Станислав Август больше не ездил в дальние прогулки. Каждый день утром он выходил на террасу и стоял там, вглядываясь в мутную даль, пока влажный холод, поднимаясь от земли, не пробирался под отороченный мехом кафтан, вызывая озноб.
Зачем он влачит свое существование? В чем смысл этого прозябания? Или он настолько согрешил против своего высокого предназначения, что Господь хочет наказать его еще при жизни? А может быть, это новые испытания — поддастся ли он греху уныния, не станет ли роптать, подобно Иову?

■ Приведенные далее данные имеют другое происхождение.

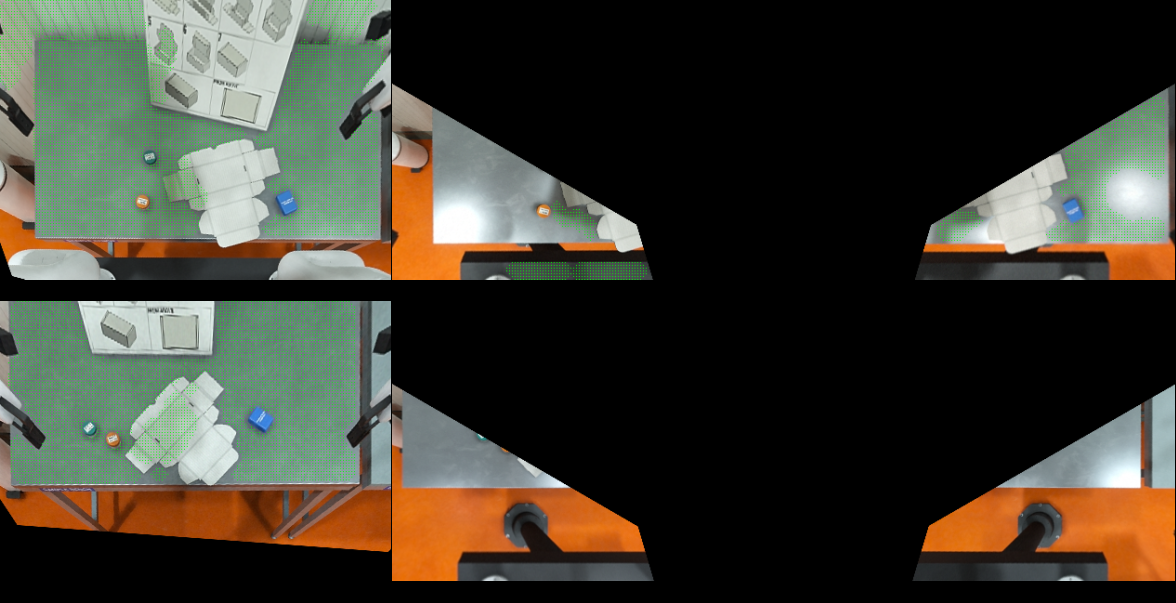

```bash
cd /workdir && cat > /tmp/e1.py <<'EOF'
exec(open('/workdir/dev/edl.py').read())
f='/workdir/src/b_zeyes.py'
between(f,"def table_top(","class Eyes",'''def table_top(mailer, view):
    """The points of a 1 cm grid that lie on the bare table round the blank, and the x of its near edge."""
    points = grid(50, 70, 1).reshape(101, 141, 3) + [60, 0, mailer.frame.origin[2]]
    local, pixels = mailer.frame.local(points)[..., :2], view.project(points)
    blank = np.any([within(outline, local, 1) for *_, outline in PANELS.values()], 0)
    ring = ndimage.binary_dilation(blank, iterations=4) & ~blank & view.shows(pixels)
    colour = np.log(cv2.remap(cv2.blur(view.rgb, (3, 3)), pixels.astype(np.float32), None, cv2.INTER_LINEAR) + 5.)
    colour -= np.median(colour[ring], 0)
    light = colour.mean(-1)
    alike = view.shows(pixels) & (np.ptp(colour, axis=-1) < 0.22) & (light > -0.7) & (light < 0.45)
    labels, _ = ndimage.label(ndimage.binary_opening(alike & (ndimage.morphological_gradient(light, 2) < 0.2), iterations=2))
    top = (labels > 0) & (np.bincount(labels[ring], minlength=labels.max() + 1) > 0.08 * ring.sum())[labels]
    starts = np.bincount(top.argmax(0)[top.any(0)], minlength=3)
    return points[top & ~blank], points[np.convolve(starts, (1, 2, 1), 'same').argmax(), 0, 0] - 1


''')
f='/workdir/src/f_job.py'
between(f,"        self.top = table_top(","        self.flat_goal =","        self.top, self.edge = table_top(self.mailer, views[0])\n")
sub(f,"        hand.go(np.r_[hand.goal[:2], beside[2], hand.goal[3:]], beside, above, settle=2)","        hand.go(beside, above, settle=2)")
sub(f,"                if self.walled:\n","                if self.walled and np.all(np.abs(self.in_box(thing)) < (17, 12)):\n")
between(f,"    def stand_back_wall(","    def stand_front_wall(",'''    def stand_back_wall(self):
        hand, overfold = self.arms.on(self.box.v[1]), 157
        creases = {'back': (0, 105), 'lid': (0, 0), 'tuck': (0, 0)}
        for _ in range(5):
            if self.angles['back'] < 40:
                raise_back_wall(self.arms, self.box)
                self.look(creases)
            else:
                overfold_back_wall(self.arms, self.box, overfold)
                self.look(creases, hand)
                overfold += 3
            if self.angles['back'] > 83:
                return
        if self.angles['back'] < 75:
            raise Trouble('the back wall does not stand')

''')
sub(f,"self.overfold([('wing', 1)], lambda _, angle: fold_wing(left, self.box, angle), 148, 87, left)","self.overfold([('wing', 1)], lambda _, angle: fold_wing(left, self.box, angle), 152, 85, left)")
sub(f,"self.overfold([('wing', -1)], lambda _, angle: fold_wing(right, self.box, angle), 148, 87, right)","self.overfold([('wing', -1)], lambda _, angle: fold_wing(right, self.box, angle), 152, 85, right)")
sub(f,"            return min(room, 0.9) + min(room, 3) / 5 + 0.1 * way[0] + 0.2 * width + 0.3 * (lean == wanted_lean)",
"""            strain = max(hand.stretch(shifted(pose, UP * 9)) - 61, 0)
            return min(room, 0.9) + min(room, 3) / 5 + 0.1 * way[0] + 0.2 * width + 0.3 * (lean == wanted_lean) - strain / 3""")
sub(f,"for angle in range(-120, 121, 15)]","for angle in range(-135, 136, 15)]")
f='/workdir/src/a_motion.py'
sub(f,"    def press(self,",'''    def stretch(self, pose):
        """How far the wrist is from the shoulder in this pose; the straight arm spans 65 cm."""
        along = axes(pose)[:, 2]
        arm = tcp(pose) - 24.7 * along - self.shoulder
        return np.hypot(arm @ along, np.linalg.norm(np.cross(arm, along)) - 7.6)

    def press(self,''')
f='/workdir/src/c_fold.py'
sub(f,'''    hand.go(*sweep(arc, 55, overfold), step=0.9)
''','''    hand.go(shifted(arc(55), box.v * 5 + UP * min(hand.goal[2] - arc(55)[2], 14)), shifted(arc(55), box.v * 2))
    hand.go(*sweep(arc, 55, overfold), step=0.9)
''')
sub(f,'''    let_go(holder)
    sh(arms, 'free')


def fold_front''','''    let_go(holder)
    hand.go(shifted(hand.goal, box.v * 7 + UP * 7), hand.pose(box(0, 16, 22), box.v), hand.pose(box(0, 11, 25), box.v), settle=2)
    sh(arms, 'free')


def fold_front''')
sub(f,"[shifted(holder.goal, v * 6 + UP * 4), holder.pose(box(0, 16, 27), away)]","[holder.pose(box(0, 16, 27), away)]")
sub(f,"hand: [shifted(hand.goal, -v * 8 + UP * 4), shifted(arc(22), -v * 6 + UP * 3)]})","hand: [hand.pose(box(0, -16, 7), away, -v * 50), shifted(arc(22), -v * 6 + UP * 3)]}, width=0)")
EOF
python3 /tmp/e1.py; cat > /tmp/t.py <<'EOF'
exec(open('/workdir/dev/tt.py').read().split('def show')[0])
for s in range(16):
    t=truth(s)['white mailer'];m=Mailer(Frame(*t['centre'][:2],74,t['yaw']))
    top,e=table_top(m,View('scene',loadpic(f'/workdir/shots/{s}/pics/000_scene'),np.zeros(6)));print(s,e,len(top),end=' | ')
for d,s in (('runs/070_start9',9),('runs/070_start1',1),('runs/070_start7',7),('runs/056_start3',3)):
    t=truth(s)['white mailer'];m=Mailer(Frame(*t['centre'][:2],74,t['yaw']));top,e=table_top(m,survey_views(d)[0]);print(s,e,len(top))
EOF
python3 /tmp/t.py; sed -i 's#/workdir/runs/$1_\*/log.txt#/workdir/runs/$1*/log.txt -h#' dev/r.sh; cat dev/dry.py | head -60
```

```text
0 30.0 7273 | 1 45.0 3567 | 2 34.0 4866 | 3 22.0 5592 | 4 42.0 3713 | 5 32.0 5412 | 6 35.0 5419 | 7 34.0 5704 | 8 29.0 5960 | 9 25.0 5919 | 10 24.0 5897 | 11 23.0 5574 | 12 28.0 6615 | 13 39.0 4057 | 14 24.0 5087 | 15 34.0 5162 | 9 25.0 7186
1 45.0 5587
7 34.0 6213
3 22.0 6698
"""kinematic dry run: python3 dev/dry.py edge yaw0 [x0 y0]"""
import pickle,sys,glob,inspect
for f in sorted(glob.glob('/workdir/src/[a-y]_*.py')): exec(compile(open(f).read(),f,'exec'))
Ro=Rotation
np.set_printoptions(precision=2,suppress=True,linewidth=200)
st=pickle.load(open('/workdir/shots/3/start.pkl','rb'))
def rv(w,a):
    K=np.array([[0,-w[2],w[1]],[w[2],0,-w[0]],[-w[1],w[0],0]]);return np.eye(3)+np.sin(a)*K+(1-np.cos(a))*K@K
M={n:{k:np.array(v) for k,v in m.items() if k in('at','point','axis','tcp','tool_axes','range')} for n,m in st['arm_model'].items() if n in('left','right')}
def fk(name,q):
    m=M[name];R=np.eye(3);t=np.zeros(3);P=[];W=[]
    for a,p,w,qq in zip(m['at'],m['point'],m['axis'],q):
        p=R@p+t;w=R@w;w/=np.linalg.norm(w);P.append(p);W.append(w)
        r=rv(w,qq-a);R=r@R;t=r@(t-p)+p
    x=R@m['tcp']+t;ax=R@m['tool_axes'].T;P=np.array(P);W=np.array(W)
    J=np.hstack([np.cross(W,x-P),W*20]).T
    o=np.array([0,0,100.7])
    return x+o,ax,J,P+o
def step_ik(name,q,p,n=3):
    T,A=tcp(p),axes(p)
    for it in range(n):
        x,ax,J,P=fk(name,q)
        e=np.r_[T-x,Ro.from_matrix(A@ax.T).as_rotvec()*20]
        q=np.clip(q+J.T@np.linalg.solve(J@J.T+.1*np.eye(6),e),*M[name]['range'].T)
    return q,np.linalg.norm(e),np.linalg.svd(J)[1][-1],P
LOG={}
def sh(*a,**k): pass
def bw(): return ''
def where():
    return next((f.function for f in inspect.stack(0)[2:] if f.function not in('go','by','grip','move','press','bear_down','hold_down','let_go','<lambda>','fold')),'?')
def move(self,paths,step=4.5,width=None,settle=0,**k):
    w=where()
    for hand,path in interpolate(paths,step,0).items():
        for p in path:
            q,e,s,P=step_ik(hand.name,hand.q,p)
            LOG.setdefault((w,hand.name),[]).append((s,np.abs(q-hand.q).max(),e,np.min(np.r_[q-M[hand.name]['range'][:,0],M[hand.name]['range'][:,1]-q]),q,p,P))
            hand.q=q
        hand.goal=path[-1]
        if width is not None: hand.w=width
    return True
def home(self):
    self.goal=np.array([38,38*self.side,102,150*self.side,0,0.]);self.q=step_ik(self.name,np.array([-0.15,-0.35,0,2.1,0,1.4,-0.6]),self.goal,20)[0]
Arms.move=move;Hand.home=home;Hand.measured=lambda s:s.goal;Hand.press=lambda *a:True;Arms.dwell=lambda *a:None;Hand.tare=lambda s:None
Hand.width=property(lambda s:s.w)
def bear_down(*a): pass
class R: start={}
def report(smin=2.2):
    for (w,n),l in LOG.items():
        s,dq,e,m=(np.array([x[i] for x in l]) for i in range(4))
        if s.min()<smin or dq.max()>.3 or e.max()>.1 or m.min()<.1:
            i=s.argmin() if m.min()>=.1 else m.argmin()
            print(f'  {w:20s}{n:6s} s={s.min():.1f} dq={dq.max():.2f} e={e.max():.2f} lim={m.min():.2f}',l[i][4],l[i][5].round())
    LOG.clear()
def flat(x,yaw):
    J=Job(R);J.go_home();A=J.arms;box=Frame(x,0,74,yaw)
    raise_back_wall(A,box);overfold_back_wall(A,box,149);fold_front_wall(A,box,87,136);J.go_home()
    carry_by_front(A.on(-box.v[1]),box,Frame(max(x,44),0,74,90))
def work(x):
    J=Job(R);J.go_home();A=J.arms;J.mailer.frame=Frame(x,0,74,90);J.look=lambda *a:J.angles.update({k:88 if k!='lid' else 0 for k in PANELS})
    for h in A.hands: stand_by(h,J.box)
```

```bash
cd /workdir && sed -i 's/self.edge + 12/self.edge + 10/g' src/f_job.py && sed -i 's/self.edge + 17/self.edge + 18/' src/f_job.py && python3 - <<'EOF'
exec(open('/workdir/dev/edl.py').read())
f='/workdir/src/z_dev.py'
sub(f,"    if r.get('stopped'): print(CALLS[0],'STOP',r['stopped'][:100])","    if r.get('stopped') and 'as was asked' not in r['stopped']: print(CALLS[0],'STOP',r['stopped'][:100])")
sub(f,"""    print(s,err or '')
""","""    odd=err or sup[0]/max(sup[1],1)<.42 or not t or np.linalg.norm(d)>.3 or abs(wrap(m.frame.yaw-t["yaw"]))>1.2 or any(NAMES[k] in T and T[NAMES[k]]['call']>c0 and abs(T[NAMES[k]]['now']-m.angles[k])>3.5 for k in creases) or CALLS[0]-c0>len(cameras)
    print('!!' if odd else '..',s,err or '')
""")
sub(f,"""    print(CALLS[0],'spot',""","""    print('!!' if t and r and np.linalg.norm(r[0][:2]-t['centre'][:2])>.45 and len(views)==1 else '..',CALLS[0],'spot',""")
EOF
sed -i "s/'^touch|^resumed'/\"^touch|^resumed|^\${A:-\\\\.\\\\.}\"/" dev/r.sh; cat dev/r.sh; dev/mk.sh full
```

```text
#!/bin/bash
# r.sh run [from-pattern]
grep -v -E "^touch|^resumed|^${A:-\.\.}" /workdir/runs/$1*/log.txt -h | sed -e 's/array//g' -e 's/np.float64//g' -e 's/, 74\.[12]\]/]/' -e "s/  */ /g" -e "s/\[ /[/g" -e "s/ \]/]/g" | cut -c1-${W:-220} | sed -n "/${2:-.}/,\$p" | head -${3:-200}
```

«На что дан страдальцу свет,
и жизнь огорченным душою,
которые ждут смерти, и нет ее,
которые вырыли бы ее охотнее,
нежели клад, обрадовались бы до восторга,
восхитились бы, что нашли гроб?
На что дан свет человеку,
которого путь закрыт,
и которого Бог окружил мраком?
Вздохи мои предупреждают хлеб мой,
и стоны мои льются, как вода,
ибо ужасное, чего я ужасался,
то и постигло меня;
и чего я боялся, то и пришло ко мне.
Нет мне мира, нет покоя, нет отрады:
постигло несчастье».
Утром пятнадцатого числа Понятовский почувствовал, что не может выдохнуть. Воздух наполнял его грудь, но не выходил обратно, как будто это был не воздух, а вода, а сам он тонул и захлебывался. Вокруг него суетились, подкладывали под спину подушки, послали за врачом, чтобы пустить ему кровь. Станислав Август неожиданно сильной рукой оттолкнул медика, встал на кровати на четвереньки, — бледный как смерть, с выступившими на лбу капельками пота, издавая горлом хриплый свист, — и вдруг закашлялся, выплевывая мокроту, словно всамделишный утопленник, вытащенный на берег. Лицо и шея его покраснели, а сердце будто сжало тисками. Его снова уложили на постель полусидя, и врач всё-таки пустил ему кровь. К Понятовскому вернулся дар речи, он позвал к себе Мнишека и Горжевского, чтобы продиктовать им свою последнюю волю. К вечеру, однако, ему стало лучше. Невзирая на возражения сестры Изабеллы, приехавшей из Белостока, Станислав Август велел себя одеть и поехал в костел иезуитов — возблагодарить Господа.